With restaurants and schools closed, farmers across America are dumping milk, smashing eggs, and plowing their fields under. It’s a dangerous aftereffect of the shutdown from Coronavirus. Farmers grow our food. Without buyers for their products, the perishables go bad and have to be dumped. From Canada to California, to Florida and beyond, farmers are in trouble.
Milk isn’t just for your cereal. Milk is used to make butter, cheese, yogurt, ice cream, sour cream, and whey powder, as well as other products. And demand has dropped significantly with this shut down. The vast majority of those products are purchased in bulk by the food service industry or exported overseas.
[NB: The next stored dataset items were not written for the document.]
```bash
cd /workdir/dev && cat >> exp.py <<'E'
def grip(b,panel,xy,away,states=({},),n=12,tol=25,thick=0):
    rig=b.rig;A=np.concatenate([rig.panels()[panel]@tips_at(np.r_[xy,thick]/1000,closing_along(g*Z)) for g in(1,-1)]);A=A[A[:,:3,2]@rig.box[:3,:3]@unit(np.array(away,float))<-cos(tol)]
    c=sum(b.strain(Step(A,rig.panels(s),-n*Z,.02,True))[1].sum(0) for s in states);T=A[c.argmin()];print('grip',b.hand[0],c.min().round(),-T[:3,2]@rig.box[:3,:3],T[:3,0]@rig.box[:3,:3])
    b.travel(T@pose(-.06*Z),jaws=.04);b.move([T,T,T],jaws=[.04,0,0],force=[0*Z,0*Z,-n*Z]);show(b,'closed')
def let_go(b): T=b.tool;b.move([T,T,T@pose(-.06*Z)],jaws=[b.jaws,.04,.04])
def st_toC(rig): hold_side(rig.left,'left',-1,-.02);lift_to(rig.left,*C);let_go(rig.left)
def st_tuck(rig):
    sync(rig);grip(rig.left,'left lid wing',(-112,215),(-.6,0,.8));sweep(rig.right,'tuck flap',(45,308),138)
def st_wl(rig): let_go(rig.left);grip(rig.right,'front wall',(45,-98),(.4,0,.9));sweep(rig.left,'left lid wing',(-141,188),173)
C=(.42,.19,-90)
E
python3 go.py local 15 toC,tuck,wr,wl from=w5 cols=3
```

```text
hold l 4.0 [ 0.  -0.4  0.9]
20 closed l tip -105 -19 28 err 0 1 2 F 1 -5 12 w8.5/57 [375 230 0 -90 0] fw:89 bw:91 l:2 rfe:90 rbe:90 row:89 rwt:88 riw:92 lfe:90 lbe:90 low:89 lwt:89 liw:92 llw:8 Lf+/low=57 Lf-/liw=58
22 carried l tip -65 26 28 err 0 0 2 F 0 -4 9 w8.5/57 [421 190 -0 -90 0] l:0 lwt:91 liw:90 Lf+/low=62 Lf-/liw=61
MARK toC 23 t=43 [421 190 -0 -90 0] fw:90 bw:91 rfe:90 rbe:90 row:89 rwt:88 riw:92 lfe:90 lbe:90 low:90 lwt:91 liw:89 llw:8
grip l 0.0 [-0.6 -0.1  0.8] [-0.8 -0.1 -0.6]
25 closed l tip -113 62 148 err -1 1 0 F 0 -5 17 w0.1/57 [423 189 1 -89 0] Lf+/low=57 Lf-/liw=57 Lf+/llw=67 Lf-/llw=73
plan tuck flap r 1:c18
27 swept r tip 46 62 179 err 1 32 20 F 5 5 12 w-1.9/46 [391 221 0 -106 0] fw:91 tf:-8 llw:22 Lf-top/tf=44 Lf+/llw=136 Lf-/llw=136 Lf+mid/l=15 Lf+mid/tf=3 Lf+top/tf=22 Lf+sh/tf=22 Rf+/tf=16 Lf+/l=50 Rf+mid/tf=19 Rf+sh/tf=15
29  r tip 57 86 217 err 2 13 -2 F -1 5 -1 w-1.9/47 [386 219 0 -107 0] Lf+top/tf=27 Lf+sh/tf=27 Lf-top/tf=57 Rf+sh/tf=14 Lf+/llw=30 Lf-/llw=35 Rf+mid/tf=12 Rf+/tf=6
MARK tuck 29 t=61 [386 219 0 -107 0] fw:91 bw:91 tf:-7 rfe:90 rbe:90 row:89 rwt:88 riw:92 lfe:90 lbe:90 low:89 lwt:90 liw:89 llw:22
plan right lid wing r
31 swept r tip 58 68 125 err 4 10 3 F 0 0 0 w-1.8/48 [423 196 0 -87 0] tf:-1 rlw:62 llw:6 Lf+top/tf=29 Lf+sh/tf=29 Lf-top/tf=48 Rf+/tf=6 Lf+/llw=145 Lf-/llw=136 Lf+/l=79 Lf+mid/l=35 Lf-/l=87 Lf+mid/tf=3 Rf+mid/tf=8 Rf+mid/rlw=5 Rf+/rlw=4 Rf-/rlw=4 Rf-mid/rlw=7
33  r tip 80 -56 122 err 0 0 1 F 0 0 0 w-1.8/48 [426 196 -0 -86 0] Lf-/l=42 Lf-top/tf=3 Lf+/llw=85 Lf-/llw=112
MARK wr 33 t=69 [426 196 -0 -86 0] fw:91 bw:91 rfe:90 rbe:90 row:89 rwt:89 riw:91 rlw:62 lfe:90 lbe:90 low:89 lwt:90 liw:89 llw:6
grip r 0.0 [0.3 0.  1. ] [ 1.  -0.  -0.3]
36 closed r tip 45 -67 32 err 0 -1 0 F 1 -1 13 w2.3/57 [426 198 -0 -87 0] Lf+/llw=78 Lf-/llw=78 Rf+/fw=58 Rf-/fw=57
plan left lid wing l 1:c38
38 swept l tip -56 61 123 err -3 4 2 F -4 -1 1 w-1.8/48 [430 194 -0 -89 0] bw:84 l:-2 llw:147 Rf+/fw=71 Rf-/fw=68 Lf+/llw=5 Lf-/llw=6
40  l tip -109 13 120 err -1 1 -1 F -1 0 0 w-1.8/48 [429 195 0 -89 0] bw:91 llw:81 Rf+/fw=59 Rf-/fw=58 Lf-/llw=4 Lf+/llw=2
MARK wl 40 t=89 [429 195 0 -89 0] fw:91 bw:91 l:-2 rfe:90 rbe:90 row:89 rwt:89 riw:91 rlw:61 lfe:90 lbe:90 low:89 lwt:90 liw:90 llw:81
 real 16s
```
But demand has dropped, so the milk has to be dumped.
“The glut of milk led to a nationwide collapse in wholesale dairy prices. The price of milk dropped from $20 in February to $13 per hundred weight (the equivalent of 11 gallons) this week in futures markets.It’s a loss that Upstate New York dairy farmers can’t sustain because it costs about $18 per hundred weight to produce the milk.It’s pretty devastating for our farmers.” Steve Ammerman, New York Farm Bureau to Syracuse.com
Milk must be pasteurized, and cannot, under the law, be sold in its raw form. Pasteurization plants are also in trouble. Dairies are not set up to package milk for individual sale, and it would cost millions of dollars to do so.
It’s simple: if you don’t milk a cow, it stops giving milk. So it must be milked every day in order to keep the supply going. Dairies across the nation must continue to milk hundreds of thousands of cows in hopes that this shutdown will stop and demand will once again return. In the meantime, they are dumping milk.
“We’re not just dumping milk to spite people. I would give it away if I could. If I could sit out front with a lemonade stand, but with milk and cookies, I would do it.” Hank DeVries, DeVries Dairy to the Idaho Statesman
From Idaho to New York and beyond, dairy farm markets are in free fall.
The waste of food isn’t just occurring on dairy farms, vegetable growers and chicken processors are also experiencing severe downturns. Wisconsin, Ohio, Idaho, Florida, New York…it’s across the board. Idaho farmers are digging trenches to throw millions of pounds of onions to rot into the soil. Farms that raise chickens are destroying up to 750,000 eggs every week. Farmers in Florida are having to destroy perfectly ripe vegetables by plowing them under.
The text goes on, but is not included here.